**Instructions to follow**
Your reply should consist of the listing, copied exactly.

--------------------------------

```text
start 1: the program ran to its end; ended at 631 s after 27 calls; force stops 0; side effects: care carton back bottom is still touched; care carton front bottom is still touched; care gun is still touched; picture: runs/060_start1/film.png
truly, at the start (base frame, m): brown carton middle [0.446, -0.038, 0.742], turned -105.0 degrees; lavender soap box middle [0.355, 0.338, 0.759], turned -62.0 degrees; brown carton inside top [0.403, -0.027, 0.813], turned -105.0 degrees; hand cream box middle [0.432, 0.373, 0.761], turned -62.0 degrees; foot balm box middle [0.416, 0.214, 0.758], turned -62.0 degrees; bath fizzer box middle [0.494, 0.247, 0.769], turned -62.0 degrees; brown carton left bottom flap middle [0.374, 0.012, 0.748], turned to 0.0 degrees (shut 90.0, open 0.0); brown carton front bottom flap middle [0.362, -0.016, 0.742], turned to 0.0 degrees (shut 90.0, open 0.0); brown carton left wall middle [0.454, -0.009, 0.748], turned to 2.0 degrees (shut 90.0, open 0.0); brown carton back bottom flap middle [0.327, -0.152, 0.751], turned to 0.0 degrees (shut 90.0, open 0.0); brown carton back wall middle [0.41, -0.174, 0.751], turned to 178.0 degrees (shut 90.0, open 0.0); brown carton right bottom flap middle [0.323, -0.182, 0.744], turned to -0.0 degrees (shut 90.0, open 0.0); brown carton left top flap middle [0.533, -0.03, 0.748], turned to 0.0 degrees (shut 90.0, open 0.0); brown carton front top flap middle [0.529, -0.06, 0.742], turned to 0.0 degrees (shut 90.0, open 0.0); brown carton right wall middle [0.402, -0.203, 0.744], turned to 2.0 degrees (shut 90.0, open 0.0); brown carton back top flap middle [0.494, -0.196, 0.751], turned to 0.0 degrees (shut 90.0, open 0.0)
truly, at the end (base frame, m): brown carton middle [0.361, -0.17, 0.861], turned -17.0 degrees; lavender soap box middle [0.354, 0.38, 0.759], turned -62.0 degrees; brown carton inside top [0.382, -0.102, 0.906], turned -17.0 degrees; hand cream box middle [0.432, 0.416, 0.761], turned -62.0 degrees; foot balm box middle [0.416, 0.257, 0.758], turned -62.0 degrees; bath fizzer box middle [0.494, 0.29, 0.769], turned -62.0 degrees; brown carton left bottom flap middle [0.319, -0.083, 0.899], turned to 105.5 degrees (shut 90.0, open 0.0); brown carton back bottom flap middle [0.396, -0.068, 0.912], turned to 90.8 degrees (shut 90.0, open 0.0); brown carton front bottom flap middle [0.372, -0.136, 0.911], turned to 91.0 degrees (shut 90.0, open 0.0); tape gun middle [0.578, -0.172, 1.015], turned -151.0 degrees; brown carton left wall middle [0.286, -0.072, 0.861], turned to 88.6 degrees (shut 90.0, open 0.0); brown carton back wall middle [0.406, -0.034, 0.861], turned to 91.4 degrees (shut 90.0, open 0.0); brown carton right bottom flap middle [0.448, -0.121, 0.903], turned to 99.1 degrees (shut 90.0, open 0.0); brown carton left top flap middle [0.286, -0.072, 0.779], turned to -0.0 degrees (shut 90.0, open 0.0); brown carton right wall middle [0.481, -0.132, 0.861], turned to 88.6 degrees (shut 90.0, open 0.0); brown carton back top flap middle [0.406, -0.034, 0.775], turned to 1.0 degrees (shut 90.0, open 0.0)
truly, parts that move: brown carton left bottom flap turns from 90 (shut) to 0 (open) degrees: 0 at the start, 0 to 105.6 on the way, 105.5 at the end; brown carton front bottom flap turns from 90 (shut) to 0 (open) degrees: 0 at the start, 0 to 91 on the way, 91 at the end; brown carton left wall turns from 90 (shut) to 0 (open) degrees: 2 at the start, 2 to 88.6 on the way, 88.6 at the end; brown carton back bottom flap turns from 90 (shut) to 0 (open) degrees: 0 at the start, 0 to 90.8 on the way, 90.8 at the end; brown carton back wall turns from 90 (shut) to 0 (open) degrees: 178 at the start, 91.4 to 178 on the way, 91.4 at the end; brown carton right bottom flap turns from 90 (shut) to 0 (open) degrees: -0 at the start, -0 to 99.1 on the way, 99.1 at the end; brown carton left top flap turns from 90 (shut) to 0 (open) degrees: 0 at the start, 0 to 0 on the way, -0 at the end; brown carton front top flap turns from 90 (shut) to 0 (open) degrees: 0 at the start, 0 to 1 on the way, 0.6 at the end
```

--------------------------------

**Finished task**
```text
start 1: the program ran to its end; ended at 631 s after 27 calls; force stops 0; side effects: care carton back bottom is still touched; care carton front bottom is still touched; care gun is still touched; picture: runs/060_start1/film.png
truly, at the start (base frame, m): brown carton middle [0.446, -0.038, 0.742], turned -105.0 degrees; lavender soap box middle [0.355, 0.338, 0.759], turned -62.0 degrees; brown carton inside top [0.403, -0.027, 0.813], turned -105.0 degrees; hand cream box middle [0.432, 0.373, 0.761], turned -62.0 degrees; foot balm box middle [0.416, 0.214, 0.758], turned -62.0 degrees; bath fizzer box middle [0.494, 0.247, 0.769], turned -62.0 degrees; brown carton left bottom flap middle [0.374, 0.012, 0.748], turned to 0.0 degrees (shut 90.0, open 0.0); brown carton front bottom flap middle [0.362, -0.016, 0.742], turned to 0.0 degrees (shut 90.0, open 0.0); brown carton left wall middle [0.454, -0.009, 0.748], turned to 2.0 degrees (shut 90.0, open 0.0); brown carton back bottom flap middle [0.327, -0.152, 0.751], turned to 0.0 degrees (shut 90.0, open 0.0); brown carton back wall middle [0.41, -0.174, 0.751], turned to 178.0 degrees (shut 90.0, open 0.0); brown carton right bottom flap middle [0.323, -0.182, 0.744], turned to -0.0 degrees (shut 90.0, open 0.0); brown carton left top flap middle [0.533, -0.03, 0.748], turned to 0.0 degrees (shut 90.0, open 0.0); brown carton front top flap middle [0.529, -0.06, 0.742], turned to 0.0 degrees (shut 90.0, open 0.0); brown carton right wall middle [0.402, -0.203, 0.744], turned to 2.0 degrees (shut 90.0, open 0.0); brown carton back top flap middle [0.494, -0.196, 0.751], turned to 0.0 degrees (shut 90.0, open 0.0)
truly, at the end (base frame, m): brown carton middle [0.361, -0.17, 0.861], turned -17.0 degrees; lavender soap box middle [0.354, 0.38, 0.759], turned -62.0 degrees; brown carton inside top [0.382, -0.102, 0.906], turned -17.0 degrees; hand cream box middle [0.432, 0.416, 0.761], turned -62.0 degrees; foot balm box middle [0.416, 0.257, 0.758], turned -62.0 degrees; bath fizzer box middle [0.494, 0.29, 0.769], turned -62.0 degrees; brown carton left bottom flap middle [0.319, -0.083, 0.899], turned to 105.5 degrees (shut 90.0, open 0.0); brown carton back bottom flap middle [0.396, -0.068, 0.912], turned to 90.8 degrees (shut 90.0, open 0.0); brown carton front bottom flap middle [0.372, -0.136, 0.911], turned to 91.0 degrees (shut 90.0, open 0.0); tape gun middle [0.578, -0.172, 1.015], turned -151.0 degrees; brown carton left wall middle [0.286, -0.072, 0.861], turned to 88.6 degrees (shut 90.0, open 0.0); brown carton back wall middle [0.406, -0.034, 0.861], turned to 91.4 degrees (shut 90.0, open 0.0); brown carton right bottom flap middle [0.448, -0.121, 0.903], turned to 99.1 degrees (shut 90.0, open 0.0); brown carton left top flap middle [0.286, -0.072, 0.779], turned to -0.0 degrees (shut 90.0, open 0.0); brown carton right wall middle [0.481, -0.132, 0.861], turned to 88.6 degrees (shut 90.0, open 0.0); brown carton back top flap middle [0.406, -0.034, 0.775], turned to 1.0 degrees (shut 90.0, open 0.0)
truly, parts that move: brown carton left bottom flap turns from 90 (shut) to 0 (open) degrees: 0 at the start, 0 to 105.6 on the way, 105.5 at the end; brown carton front bottom flap turns from 90 (shut) to 0 (open) degrees: 0 at the start, 0 to 91 on the way, 91 at the end; brown carton left wall turns from 90 (shut) to 0 (open) degrees: 2 at the start, 2 to 88.6 on the way, 88.6 at the end; brown carton back bottom flap turns from 90 (shut) to 0 (open) degrees: 0 at the start, 0 to 90.8 on the way, 90.8 at the end; brown carton back wall turns from 90 (shut) to 0 (open) degrees: 178 at the start, 91.4 to 178 on the way, 91.4 at the end; brown carton right bottom flap turns from 90 (shut) to 0 (open) degrees: -0 at the start, -0 to 99.1 on the way, 99.1 at the end; brown carton left top flap turns from 90 (shut) to 0 (open) degrees: 0 at the start, 0 to 0 on the way, -0 at the end; brown carton front top flap turns from 90 (shut) to 0 (open) degrees: 0 at the start, 0 to 1 on the way, 0.6 at the end
```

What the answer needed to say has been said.